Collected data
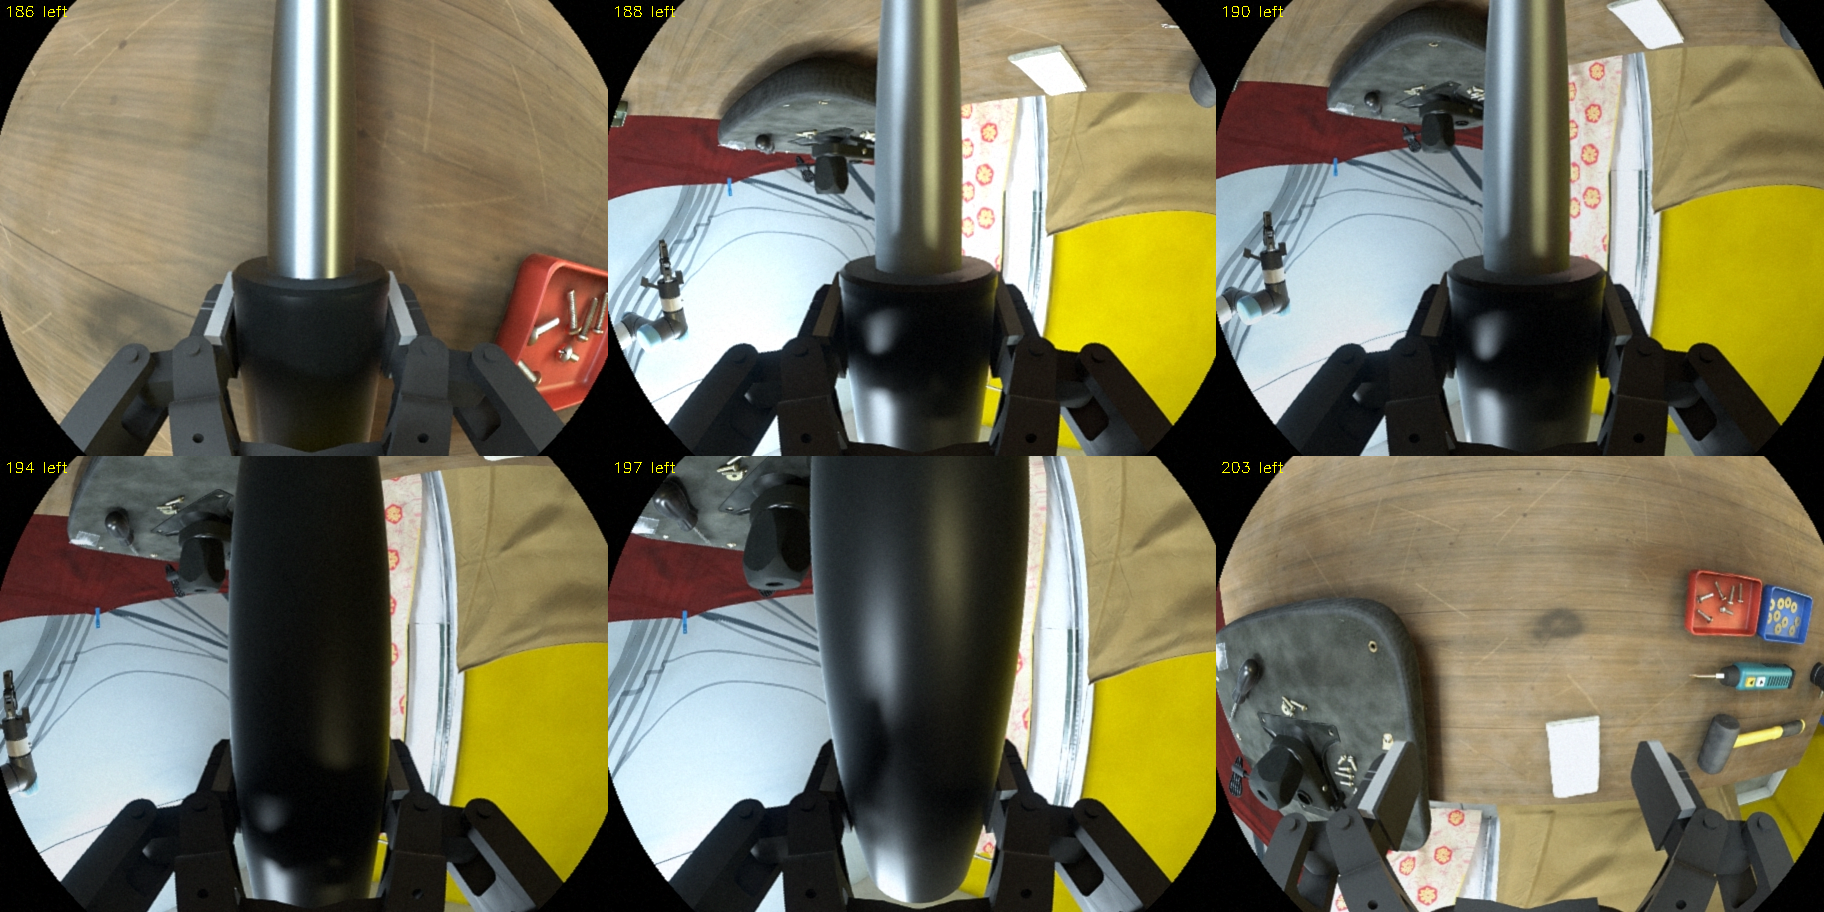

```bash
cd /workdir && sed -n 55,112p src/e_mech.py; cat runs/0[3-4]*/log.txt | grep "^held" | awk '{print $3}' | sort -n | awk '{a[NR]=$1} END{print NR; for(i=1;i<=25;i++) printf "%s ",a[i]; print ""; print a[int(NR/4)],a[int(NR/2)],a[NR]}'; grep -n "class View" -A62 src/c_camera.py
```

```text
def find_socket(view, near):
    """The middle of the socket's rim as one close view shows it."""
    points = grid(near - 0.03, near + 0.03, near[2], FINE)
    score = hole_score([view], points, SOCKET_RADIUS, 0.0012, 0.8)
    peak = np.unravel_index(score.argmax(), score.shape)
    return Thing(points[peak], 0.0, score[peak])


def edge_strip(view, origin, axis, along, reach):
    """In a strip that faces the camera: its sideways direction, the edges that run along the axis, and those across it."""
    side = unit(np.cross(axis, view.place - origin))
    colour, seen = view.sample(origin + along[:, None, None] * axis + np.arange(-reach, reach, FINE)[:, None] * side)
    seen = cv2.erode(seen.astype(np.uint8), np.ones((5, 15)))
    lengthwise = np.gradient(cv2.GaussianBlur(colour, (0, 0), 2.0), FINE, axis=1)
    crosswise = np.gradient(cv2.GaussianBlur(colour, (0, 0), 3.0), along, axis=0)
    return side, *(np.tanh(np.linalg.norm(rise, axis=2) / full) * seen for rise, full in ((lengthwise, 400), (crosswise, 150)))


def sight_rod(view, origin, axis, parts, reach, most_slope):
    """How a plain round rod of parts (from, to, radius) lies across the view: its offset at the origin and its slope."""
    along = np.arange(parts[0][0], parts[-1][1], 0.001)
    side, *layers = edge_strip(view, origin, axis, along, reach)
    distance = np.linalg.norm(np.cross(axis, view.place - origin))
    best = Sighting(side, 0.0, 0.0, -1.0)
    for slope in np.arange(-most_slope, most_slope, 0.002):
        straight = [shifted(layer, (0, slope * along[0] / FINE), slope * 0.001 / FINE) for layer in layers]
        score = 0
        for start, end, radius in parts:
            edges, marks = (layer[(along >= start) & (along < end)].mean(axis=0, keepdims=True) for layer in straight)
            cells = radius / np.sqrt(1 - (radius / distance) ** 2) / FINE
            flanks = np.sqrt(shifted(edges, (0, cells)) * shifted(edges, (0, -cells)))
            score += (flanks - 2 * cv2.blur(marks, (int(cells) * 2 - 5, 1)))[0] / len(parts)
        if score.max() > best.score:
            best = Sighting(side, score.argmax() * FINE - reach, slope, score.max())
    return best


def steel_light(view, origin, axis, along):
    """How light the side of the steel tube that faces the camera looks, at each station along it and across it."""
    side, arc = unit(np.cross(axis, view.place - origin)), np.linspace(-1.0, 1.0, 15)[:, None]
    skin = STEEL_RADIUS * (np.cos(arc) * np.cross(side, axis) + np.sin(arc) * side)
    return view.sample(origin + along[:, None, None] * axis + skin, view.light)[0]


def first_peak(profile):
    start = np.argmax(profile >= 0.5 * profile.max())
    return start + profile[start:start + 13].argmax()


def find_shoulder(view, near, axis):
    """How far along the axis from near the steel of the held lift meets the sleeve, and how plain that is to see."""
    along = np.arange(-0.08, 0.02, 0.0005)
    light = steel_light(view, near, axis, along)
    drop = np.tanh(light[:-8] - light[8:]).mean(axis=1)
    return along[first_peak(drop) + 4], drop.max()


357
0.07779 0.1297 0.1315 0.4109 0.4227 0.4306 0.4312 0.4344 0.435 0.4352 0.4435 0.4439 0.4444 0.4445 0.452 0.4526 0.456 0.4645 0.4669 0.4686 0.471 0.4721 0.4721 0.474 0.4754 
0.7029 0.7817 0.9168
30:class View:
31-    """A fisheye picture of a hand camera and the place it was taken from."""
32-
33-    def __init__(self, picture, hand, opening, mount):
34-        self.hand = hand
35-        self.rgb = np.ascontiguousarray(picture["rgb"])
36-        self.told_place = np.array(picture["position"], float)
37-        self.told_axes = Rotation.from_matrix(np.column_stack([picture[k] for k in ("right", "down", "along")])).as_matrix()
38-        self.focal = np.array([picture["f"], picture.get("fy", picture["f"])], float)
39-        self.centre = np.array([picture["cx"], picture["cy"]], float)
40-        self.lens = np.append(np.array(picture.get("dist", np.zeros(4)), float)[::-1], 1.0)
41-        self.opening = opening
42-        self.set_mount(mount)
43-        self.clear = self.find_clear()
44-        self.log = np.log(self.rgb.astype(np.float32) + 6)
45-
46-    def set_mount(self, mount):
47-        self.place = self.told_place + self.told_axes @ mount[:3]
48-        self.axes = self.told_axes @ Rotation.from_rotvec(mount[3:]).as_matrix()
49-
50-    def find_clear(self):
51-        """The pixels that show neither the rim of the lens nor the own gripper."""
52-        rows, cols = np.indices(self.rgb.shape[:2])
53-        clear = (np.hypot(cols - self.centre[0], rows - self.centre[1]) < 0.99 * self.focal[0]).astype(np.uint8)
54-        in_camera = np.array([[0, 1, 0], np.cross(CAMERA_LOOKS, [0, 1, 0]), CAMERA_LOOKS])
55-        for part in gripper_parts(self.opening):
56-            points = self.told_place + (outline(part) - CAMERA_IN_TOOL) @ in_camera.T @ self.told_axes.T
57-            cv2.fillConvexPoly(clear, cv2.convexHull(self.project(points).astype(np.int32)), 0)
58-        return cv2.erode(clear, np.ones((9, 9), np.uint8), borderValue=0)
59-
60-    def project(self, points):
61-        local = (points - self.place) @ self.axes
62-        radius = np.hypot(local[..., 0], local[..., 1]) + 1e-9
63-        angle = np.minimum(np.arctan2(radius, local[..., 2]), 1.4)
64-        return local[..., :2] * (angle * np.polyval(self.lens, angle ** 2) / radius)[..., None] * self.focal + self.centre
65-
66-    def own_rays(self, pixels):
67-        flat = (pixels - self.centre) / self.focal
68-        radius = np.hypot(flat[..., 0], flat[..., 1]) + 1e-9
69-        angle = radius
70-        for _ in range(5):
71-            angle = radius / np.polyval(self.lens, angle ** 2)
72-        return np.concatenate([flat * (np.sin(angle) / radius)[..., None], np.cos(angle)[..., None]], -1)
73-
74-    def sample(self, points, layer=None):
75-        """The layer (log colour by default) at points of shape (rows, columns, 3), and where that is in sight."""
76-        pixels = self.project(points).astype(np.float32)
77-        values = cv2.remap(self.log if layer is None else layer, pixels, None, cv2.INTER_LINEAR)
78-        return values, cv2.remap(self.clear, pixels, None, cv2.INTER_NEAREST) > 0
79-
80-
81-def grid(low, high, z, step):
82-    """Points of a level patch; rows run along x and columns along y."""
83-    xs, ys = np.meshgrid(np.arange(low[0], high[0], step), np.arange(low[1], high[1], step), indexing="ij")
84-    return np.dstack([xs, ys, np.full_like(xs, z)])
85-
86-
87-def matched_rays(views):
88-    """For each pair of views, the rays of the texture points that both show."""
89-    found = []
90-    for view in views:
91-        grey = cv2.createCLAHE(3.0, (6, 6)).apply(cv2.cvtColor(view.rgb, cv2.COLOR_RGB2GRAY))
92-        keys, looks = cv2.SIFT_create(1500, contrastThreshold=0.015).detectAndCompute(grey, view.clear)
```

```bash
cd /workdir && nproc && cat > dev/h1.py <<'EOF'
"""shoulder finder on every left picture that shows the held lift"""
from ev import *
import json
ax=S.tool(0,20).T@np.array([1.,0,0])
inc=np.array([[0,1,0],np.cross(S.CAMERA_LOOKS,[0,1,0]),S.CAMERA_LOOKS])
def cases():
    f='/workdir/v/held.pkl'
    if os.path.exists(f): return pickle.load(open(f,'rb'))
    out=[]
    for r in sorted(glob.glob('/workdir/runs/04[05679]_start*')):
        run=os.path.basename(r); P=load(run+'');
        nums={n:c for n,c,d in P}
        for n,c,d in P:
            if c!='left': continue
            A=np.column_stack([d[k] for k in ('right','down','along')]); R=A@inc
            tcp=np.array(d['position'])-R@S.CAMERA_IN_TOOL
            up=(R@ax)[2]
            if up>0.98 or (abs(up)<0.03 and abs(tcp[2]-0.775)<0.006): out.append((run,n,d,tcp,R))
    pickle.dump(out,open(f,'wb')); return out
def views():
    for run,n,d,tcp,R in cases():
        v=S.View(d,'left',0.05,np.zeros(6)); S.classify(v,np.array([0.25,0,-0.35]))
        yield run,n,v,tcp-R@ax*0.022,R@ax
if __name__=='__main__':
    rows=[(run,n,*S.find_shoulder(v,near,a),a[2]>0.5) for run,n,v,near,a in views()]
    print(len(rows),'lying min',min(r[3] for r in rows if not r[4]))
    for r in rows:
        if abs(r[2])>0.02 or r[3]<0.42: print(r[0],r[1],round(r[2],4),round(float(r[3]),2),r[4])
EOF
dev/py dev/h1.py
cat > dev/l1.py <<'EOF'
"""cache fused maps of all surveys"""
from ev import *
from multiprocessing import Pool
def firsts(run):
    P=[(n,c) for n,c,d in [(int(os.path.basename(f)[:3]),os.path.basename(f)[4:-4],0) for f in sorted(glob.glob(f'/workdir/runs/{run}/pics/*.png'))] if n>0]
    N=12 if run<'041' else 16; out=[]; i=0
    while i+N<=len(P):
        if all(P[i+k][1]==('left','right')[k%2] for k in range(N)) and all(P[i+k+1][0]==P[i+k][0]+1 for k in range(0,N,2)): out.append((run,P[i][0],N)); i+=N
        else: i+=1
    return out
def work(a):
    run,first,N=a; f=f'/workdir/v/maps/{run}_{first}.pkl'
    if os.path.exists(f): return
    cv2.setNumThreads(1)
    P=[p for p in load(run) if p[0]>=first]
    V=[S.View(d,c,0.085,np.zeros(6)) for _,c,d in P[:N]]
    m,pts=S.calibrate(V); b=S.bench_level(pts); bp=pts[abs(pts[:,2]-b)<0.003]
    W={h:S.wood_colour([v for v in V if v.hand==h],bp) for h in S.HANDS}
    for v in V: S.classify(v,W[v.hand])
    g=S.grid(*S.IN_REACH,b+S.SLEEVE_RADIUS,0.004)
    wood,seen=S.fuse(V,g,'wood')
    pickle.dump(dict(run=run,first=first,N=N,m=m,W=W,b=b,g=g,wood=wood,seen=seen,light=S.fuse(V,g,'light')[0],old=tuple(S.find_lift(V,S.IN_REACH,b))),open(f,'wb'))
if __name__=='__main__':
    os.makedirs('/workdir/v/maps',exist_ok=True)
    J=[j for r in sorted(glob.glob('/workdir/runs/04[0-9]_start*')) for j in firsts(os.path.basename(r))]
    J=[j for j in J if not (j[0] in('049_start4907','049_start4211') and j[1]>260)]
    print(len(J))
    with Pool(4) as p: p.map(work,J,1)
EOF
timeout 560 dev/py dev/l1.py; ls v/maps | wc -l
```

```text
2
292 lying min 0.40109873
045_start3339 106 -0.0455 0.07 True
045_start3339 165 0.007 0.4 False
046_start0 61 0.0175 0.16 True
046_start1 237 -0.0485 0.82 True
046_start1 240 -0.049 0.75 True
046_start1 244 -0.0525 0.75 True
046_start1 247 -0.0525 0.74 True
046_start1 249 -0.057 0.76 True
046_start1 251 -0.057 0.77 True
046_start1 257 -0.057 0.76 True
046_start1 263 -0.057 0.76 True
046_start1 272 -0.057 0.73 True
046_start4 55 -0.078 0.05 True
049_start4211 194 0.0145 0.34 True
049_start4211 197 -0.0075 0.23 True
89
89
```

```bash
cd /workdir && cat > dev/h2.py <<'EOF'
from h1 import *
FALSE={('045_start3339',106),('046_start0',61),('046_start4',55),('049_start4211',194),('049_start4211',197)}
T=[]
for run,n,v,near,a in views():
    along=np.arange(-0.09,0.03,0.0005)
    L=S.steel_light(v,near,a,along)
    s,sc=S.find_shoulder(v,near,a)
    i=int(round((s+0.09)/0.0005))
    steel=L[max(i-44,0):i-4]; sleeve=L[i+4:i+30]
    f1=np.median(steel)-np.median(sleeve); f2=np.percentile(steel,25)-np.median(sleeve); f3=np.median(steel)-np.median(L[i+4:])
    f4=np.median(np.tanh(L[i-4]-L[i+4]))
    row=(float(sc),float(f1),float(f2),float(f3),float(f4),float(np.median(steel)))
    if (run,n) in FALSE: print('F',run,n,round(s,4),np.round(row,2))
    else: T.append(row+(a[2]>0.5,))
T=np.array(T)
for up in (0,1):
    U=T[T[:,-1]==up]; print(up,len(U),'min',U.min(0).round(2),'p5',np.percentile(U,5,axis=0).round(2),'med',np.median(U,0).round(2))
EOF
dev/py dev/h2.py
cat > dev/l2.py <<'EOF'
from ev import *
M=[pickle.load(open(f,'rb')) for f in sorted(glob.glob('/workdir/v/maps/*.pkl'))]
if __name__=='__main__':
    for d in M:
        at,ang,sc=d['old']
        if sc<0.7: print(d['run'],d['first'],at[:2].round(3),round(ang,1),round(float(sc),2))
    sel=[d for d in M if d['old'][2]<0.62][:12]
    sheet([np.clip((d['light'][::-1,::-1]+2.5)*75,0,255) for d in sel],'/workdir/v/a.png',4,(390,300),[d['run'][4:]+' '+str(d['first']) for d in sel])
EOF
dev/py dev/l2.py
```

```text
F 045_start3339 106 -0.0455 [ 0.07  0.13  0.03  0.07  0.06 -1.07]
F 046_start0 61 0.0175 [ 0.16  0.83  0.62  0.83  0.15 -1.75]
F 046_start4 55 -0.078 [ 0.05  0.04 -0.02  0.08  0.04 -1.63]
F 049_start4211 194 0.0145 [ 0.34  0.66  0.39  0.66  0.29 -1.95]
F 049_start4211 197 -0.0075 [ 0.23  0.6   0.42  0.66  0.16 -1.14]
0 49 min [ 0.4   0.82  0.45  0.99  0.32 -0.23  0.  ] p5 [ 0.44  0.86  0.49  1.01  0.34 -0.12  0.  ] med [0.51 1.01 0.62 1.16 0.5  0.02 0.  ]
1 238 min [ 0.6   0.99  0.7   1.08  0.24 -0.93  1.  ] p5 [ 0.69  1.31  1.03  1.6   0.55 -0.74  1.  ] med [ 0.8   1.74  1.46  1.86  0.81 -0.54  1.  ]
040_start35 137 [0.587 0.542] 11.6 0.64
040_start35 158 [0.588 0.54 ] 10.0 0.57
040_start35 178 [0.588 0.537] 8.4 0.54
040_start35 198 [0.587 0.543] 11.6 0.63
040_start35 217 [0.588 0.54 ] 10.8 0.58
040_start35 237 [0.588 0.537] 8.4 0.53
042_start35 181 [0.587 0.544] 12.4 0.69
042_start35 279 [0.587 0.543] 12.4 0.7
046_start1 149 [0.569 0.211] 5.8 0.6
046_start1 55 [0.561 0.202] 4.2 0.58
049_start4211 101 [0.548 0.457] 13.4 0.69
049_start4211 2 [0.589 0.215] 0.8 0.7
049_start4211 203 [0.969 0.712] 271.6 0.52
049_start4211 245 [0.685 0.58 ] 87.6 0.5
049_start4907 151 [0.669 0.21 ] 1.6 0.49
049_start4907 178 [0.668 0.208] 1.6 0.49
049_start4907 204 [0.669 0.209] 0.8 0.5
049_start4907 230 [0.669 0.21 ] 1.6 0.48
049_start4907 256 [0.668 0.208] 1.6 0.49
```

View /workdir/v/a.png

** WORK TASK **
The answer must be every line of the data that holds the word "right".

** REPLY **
37-        self.told_axes = Rotation.from_matrix(np.column_stack([picture[k] for k in ("right", "down", "along")])).as_matrix()
            A=np.column_stack([d[k] for k in ('right','down','along')]); R=A@inc
        if all(P[i+k][1]==('left','right')[k%2] for k in range(N)) and all(P[i+k+1][0]==P[i+k][0]+1 for k in range(0,N,2)): out.append((run,P[i][0],N)); i+=N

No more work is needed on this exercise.